Memory is the engine of faithfulness. This is why the Scriptures are filled with commands to "remember." Remember the Sabbath. Remember that you were slaves in Egypt. Do this in remembrance of Me. God knows that a remembering people are an obedient people, and an obedient people are a courageous people. When you remember the plagues that brought the mighty Egyptian empire to its knees, you are not so impressed with the chariots of the Canaanites. When you remember God parting the Red Sea, you are not so worried about the river at flood stage. When you remember God feeding a nation in the desert, you are not so anxious about your supply lines.
But Ephraim refused this spiritual discipline of remembrance. They wanted the freedom to disobey, and the price of that freedom was to forget. They traded the glorious history of God's mighty acts for the cheap thrill of momentary autonomy. And in doing so, they erased the very basis for their courage. When the battle came, they had no stories to tell their souls. Their minds were a blank slate where God's victories should have been written in bold letters. And so, with full quivers and empty hearts, they turned and fled.
Conclusion: Remember, Obey, Fight
The story of Ephraim is a cautionary tale written for our benefit. The diagnosis of their failure is the diagnosis of our own. Why is the modern church so often characterized by compromise, fear, and retreat in the face of cultural opposition? It is not because we lack resources. We have more books, more conferences, and more podcasts than any generation in history. We are, like Ephraim, "equipped with bows."
Our failure is a failure of memory, which is born from a failure of covenant faithfulness. We have treated our relationship with God as a casual affair. We have viewed His law not as a delight but as a drag. We have wanted a God who saves us from hell but does not have the right to command our Tuesday morning. And because we have refused to walk in His ways, we have found it convenient to forget His mighty acts.
The antidote is not a new program or a better strategy. The antidote is repentance that leads to remembrance. We must return to the covenant. We must acknowledge that we are not our own; we were bought with a price. We belong to God, and our lives are to be lived on His terms. This means we must joyfully embrace His law as the perfect law of liberty. We must stop making excuses and start walking in obedience.
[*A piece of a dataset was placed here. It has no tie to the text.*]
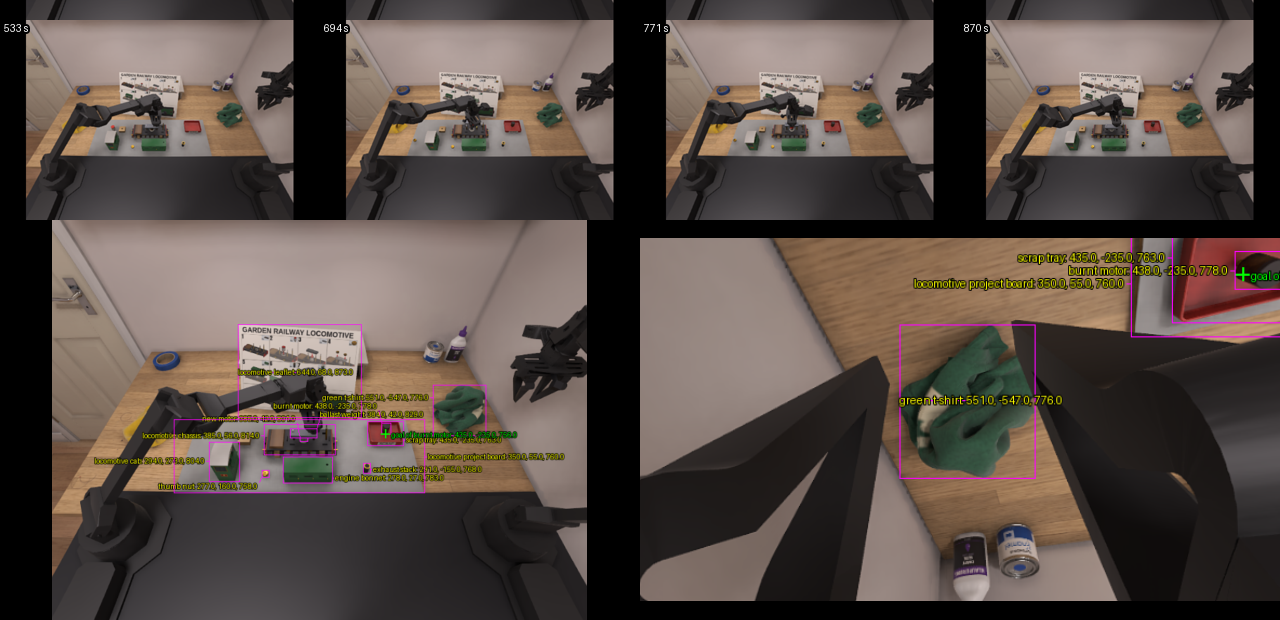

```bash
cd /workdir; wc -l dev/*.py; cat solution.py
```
And as we do this, we must consciously and deliberately remember. We must rehearse the great story. We must remember the cross, that ultimate "wondrous deed" where God defeated sin, death, and the devil. We must remember the empty tomb, the ultimate display of God's power over our greatest enemy. We must tell these stories to ourselves, to our children, and to the world. We must let these memories define our reality.
When a church is grounded in the covenant, walking in the law, and saturated with the memory of God's mighty acts in Christ, it becomes fearless. It does not matter what enemies are arrayed against it. It does not matter how well-armed they appear to be. Such a church knows that the God who raised Jesus from the dead is for them, and if God is for them, who can be against them? They will not turn back in the day of battle. They will stand, they will fight, and they will conquer, not because their bows are so great, but because their memory of God is.